2 entry daha
  • günümüz ilişkilerinin pek çoğunda gözlemlenebilen bağ. sağlıklı bir aile ortamında, ebeveynlerinden gerekli bakımları alarak güvenli bağlanmayla tanışmış bir avuç insanı hariç tutarsak geriye kalan duygu gazileri olarak hepimiz hayatımızın bir döneminde mutlaka bu bağı kurmuşuzdur.

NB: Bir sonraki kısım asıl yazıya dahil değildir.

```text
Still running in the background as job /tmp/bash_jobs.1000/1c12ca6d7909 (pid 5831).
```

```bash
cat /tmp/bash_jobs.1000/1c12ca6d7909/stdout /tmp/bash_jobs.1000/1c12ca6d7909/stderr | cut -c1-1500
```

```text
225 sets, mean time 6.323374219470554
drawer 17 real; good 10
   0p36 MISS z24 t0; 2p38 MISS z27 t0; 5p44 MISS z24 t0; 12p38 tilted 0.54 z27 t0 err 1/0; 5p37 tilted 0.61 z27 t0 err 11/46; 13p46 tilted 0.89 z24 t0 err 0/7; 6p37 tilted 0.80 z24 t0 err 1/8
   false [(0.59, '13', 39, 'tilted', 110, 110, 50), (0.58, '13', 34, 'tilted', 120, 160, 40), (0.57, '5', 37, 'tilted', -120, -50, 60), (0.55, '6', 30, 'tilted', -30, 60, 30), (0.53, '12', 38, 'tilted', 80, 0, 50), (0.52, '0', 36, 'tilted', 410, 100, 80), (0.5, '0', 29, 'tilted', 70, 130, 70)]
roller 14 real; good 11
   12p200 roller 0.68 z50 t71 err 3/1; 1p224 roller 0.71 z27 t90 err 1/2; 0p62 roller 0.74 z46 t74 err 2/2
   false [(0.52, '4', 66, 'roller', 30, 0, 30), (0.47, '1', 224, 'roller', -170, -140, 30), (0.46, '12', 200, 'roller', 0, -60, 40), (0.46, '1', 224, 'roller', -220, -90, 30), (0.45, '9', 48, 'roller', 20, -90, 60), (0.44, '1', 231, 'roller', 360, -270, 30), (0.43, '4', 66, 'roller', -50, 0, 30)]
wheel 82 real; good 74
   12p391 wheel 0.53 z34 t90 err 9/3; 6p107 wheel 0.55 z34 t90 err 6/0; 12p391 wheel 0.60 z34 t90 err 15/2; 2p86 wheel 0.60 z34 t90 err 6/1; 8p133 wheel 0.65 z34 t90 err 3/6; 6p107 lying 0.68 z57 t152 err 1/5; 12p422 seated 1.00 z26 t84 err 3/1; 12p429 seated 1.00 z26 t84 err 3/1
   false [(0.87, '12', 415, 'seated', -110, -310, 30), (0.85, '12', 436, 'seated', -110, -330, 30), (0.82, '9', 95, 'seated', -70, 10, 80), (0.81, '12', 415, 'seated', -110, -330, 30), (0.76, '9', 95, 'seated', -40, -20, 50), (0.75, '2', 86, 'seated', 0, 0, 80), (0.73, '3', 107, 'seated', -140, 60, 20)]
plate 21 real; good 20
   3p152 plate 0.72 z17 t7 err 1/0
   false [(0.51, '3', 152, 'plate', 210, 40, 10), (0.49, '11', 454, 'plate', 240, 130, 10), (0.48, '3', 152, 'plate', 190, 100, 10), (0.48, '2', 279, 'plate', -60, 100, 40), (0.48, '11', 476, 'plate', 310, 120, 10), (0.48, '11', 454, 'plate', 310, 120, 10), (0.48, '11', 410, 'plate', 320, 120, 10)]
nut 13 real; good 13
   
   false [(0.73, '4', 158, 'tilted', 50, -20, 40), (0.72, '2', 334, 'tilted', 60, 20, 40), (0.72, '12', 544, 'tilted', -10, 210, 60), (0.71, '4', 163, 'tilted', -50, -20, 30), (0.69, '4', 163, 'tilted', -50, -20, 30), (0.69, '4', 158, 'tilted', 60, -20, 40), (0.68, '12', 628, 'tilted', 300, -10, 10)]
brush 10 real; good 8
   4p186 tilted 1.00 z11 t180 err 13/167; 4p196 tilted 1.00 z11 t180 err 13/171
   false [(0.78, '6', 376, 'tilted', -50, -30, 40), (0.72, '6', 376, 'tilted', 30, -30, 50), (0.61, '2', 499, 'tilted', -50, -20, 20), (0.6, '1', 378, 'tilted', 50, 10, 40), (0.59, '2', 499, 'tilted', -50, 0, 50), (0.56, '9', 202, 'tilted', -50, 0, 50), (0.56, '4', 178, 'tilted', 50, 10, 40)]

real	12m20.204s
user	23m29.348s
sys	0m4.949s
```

    bu bağın hüküm sürdüğü ilişkilerde, ilişkinin başındaki ve klasikleşen ayrılık döngüsünün barışma faslındaki güzel zamanları çıkarınca ortada nükleer atıktan farksız bir melanet kalır. düşman götüne diyebileceğimiz bu saçmalığın en büyük sebebi hissedilen keskin suçluluk duygusudur. sonucunda da derin bir huzursuzluk çöreklenir. bu suçluluk duygusu ilişki esnasında oluşmaz. uyandırılmak üzere bekleyen bir godzilladır. yüzeye çıkıp ortalığı tarumar etmesi için tetiklenmesi yeterli. tetiklenmesine sebep olanlar da en başta tohumları atılırken yaşananlarla ilgili. geçmişte eksik ya da yanlış olan her neyse buradan beslenir.

    örneğin bağımlılık örüntülerine sahip biri için kontrolcü, baskıcı, aşırı kıskanç tavırlar cazip gelir. geçmişte terk edilme öyküsü yaşandıysa cezalandırma, yoksun bırakma, görmezden gelme temel uyaranlardan. kusurluluk hâkim olduğunda yüksek doz eleştiri, küçümseyici söylemler, yetersiz hissettiren davranışlar olmazsa olmaz. bu şekilde daha pek çok şema ve her birinin de kendi dağına göre karı var. travma bağının kurulabilmesi için geriye sadece bu karları çığa çevirecek partner seçimi kalır. arkadaş, sevgili, eş ya da ihtiyaç duyduğu her neyse kişi eliyle koymuş gibi bulur. sonra gelsin kaos, kan ve gözyaşı.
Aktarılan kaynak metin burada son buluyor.